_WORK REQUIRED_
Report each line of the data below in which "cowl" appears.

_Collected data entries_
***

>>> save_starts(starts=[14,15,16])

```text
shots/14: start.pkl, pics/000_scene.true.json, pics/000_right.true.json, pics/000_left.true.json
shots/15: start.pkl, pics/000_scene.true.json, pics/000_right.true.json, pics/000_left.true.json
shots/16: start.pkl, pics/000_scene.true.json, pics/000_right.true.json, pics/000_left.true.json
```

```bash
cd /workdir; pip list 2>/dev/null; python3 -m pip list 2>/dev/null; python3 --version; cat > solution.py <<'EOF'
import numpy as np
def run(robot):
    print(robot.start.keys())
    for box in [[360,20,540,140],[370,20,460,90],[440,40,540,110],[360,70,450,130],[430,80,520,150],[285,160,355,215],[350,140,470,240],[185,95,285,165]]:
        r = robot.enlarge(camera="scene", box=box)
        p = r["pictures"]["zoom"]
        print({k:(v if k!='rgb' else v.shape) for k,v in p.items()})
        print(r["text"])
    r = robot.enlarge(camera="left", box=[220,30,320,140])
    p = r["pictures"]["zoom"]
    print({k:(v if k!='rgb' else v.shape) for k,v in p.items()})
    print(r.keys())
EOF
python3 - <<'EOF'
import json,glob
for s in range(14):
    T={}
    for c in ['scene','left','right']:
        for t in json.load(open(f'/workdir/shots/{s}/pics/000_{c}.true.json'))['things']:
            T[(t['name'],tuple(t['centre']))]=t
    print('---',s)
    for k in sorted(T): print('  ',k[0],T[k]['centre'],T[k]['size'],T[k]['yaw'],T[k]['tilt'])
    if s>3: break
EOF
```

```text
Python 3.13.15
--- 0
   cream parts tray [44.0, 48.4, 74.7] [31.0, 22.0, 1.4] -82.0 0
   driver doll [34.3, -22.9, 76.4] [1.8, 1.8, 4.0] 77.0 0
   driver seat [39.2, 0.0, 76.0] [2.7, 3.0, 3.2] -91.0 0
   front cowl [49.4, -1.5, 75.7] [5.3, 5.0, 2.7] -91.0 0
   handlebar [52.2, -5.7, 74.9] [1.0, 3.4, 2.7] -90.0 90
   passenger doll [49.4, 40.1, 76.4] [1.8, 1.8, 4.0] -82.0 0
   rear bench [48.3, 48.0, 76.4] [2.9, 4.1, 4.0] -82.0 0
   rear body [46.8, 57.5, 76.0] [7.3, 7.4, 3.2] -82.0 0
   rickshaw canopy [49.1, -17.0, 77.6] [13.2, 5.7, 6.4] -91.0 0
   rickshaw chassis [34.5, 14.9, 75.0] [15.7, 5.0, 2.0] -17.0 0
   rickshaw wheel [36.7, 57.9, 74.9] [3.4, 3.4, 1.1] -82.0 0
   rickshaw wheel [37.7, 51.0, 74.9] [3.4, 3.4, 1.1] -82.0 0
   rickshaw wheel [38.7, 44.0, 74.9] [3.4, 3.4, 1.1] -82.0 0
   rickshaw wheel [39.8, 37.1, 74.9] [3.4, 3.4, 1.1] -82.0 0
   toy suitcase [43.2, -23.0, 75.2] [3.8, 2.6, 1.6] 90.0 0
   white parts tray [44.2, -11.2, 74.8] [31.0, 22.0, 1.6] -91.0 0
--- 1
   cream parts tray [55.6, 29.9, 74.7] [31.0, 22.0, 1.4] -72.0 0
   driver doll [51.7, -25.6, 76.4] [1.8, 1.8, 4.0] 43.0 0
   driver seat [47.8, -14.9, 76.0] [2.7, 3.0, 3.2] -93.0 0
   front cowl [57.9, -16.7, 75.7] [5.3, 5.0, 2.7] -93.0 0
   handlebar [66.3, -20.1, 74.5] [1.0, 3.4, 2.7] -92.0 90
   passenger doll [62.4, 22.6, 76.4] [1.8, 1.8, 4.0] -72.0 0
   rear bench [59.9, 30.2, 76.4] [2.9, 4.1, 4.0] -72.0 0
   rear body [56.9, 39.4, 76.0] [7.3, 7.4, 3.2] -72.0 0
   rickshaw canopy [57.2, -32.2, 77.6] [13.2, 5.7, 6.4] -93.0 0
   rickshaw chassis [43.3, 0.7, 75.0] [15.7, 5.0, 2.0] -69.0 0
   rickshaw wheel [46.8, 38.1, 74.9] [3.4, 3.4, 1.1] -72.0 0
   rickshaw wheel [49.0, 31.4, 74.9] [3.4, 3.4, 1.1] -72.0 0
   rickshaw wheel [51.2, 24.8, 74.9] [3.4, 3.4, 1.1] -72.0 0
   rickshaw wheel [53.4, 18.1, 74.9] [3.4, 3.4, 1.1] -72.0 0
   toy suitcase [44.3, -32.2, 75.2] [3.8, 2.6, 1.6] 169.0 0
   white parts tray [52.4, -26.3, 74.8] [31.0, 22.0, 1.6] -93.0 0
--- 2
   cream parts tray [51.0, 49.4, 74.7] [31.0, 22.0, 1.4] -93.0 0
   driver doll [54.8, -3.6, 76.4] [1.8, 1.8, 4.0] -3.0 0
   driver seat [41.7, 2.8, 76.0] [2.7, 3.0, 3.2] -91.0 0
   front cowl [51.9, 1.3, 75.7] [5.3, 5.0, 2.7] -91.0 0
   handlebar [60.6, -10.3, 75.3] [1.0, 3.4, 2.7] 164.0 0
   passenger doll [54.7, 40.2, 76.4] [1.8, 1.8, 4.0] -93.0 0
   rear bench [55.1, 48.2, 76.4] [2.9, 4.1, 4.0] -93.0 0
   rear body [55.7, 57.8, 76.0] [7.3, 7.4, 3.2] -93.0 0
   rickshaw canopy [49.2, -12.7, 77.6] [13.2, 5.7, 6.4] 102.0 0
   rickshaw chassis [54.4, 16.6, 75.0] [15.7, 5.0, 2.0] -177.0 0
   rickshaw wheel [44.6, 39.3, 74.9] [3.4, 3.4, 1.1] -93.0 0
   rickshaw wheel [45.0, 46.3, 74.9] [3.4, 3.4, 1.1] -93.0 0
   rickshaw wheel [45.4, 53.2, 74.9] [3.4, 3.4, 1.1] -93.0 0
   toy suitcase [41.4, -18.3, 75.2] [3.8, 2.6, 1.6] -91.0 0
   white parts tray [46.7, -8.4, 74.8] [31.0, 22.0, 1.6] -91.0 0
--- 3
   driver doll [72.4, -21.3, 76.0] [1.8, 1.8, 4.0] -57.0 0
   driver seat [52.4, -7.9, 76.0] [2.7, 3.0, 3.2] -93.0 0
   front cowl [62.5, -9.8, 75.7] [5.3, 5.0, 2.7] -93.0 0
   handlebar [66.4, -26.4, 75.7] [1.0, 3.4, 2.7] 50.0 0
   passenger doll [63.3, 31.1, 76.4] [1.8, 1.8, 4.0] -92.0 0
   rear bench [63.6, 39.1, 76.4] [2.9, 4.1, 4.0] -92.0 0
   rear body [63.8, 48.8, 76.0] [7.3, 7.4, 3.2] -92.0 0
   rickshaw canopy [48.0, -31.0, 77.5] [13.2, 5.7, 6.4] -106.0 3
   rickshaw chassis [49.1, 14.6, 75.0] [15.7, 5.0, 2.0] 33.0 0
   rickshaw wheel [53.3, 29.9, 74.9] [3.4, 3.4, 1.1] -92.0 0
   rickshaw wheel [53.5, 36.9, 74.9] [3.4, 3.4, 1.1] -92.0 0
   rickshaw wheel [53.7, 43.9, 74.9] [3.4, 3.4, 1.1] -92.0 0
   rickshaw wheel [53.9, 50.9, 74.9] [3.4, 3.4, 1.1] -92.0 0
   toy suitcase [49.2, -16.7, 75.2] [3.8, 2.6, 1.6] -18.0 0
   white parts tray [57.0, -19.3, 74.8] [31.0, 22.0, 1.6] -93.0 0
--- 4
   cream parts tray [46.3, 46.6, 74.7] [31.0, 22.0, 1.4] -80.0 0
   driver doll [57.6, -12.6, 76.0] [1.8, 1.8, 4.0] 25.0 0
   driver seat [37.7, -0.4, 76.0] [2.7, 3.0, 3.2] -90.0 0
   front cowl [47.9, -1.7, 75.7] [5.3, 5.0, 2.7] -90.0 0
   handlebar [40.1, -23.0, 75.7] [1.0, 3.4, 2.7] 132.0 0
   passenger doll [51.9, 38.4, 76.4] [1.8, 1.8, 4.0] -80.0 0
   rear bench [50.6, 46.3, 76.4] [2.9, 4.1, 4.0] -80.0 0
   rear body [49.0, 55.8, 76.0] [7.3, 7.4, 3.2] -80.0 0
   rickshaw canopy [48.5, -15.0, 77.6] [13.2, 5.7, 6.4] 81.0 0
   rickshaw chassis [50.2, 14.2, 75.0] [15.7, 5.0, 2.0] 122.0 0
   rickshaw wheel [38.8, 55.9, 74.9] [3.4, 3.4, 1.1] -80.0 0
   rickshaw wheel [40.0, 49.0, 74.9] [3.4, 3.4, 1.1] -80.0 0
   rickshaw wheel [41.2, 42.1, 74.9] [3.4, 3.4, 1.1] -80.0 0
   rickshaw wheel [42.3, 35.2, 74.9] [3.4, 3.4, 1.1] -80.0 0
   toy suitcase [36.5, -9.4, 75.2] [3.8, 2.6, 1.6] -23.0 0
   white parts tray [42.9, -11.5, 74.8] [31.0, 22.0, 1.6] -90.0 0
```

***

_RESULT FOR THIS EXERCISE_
   front cowl [49.4, -1.5, 75.7] [5.3, 5.0, 2.7] -91.0 0
   front cowl [57.9, -16.7, 75.7] [5.3, 5.0, 2.7] -93.0 0
   front cowl [51.9, 1.3, 75.7] [5.3, 5.0, 2.7] -91.0 0
   front cowl [62.5, -9.8, 75.7] [5.3, 5.0, 2.7] -93.0 0
   front cowl [47.9, -1.7, 75.7] [5.3, 5.0, 2.7] -90.0 0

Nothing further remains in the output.